A quick internet search for the etymology of the word acupuncture reveals, “1680s, ‘pricking with a needle’ as a surgical operation to ease pain, from Latin acus ‘a needle’ (from PIE root ak-rise to a point, be sharp;” see acro-) + puncture.”1 It seems to me that acupuncture refers to any needle inserted anywhere on the body for the purpose of easing pain. To be fair, I understand the reason for the professor’s disinclination to be associated with the term “acupuncture,” because this ancient practice has considerable folklore and mysticism associated with it. Many purveyors of acupuncture explain their craft in terms of meridians, chi, five elements and other terms that defy explanation through science presently. Then again, saddling the term “acupuncture” with all this baggage seems linguistically unfair and ruinous to the beautiful simplicity of a word describing puncturing the skin with a needle for therapeutic purposes.

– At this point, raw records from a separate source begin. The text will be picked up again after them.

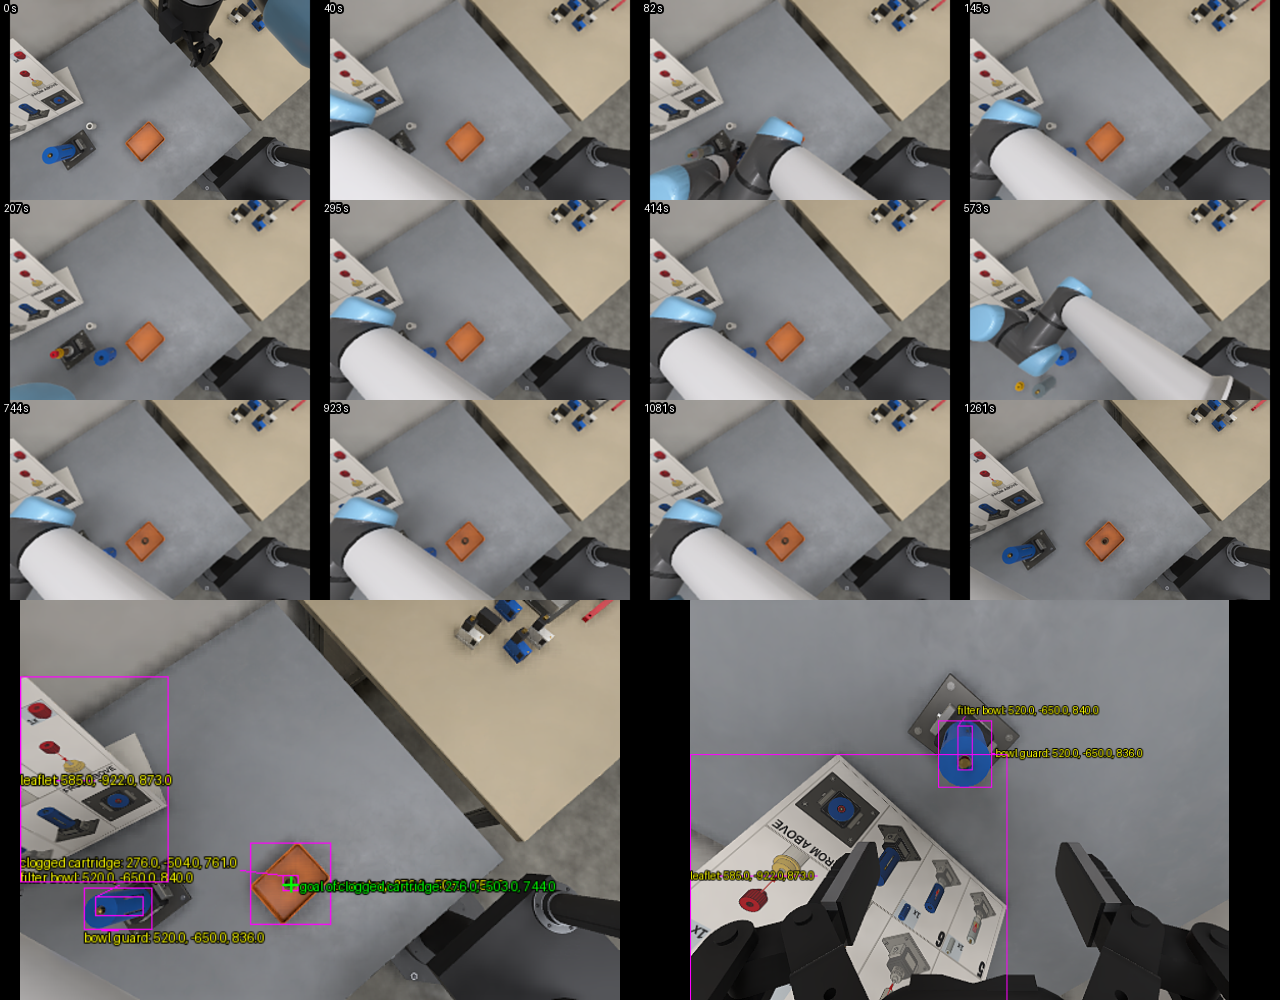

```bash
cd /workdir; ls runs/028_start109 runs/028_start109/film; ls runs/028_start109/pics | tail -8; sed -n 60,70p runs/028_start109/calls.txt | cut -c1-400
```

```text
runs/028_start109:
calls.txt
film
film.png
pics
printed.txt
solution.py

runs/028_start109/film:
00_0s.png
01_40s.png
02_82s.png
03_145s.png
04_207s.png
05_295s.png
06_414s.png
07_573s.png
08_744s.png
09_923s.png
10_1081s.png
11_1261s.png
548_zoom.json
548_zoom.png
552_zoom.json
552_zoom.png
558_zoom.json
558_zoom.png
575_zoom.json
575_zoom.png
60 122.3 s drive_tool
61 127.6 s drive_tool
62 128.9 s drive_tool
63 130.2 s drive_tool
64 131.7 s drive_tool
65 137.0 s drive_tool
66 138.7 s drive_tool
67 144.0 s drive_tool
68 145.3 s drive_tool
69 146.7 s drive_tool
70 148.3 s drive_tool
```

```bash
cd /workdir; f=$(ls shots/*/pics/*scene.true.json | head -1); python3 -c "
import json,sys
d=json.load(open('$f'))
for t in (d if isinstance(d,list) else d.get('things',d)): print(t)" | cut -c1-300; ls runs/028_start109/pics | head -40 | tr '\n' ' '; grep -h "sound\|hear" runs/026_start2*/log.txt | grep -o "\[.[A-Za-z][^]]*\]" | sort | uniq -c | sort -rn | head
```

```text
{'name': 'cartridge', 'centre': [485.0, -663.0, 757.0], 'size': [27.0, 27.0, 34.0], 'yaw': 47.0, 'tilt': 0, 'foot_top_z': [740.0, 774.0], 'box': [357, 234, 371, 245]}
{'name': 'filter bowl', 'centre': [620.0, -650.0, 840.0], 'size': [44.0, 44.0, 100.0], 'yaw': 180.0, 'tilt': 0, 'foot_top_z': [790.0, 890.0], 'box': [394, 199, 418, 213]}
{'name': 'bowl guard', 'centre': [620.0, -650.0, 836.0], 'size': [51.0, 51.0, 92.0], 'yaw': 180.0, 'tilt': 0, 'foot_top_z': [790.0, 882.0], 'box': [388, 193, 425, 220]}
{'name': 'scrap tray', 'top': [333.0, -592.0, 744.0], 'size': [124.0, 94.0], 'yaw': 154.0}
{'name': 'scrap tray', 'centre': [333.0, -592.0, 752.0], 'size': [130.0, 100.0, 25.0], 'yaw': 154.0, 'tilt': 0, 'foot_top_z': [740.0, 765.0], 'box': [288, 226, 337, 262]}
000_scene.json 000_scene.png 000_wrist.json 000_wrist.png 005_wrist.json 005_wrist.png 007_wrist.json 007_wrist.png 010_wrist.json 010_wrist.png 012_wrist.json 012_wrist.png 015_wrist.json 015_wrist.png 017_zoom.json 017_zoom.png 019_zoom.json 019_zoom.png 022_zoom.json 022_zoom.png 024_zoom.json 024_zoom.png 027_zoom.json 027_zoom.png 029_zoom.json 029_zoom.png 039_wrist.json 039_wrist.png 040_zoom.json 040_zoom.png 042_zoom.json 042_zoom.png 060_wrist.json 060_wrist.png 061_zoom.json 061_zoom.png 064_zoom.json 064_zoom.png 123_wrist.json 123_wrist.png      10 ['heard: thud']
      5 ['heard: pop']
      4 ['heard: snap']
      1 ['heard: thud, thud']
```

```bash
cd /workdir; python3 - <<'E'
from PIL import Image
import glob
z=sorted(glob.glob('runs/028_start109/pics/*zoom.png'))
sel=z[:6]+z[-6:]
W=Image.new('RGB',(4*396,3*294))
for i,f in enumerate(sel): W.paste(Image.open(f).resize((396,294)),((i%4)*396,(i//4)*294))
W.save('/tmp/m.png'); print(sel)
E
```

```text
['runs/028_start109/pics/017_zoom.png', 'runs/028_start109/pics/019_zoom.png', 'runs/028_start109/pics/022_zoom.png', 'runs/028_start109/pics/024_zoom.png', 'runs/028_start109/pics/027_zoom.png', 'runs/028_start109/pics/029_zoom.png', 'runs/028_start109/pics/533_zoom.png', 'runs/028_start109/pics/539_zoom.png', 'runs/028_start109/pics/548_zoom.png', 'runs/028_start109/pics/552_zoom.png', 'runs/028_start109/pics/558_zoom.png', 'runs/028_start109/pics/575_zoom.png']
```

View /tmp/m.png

Auricular acupuncture, acupuncture needles placed in the ear for therapeutic purposes, seems an exceedingly clear and precise description of what we generally were discussing at this conference. Auricular therapy seems unnecessarily confusing, since the Chinese practice of ear cauterization for sciatica (which simulated the idea of the ear as a target for acupuncture in the first place) is a type of auricular therapy. Other factions of medical providers have also played with language as they drive needles into human flesh (acupuncture) but now use terms like “dry needling” or “medical acupuncture” or “traditional Chinese acupuncture” or “auricular stimulation,” and the list goes on. I apologize now if I have “acupunctured” any “sacred cow” beliefs of my readers. (I crack myself up.)
Notwithstanding the economic practice barriers that are overcome in many states with these plays on words, is all this really necessary? I know from personal experience that this semantic mess is extremely confusing for our patients. Furthermore, all of this partisan bickering amongst the various acupuncture factions thoroughly complicates any efforts from folks like me who are trying to bring plain old acupuncture, in all its wondrous forms, to mainstream federal medicine. I have no beef with the multitude of different acupuncture styles and traditions; my only requirement is that they all be equally assessed through the hard and unforgiving lens of science. There is plenty of evidence in existence today that acupuncture (plain old needle in skin action) has therapeutic value in many patients for many conditions. If we could allow ourselves to overcome our personal biases and hubris toward any flavor of acupuncture and agree that any provider placing acupuncture needles for therapeutic purposes is doing “acupuncture,” the job of bringing these services to the masses (and regulating it appropriately) would suddenly be much easier.
The various groups practicing their one “true” brand of acupuncture and labeling it as something different are not helping the mission and vision of bringing acupuncture to federal medicine as a covered benefit. Each separate community of providers, placing acupuncture needles in patients, has built their confining walls around their traditions, and these silos stand tall and proud to the righteousness of their point of view. How ridiculous our patients must think we all are. Perhaps Voltaire was not speaking entirely in jest when he stated, “The art of medicine consists in amusing the patient while nature cures the disease.”
I would suggest that the term acupuncture is broad and inclusive enough for all. If we would break down these self-serving artificial walls and speak with one voice concerning our desire for acupuncture services in our patients, all acupuncture factions would benefit (not to mention the benefits for our patients).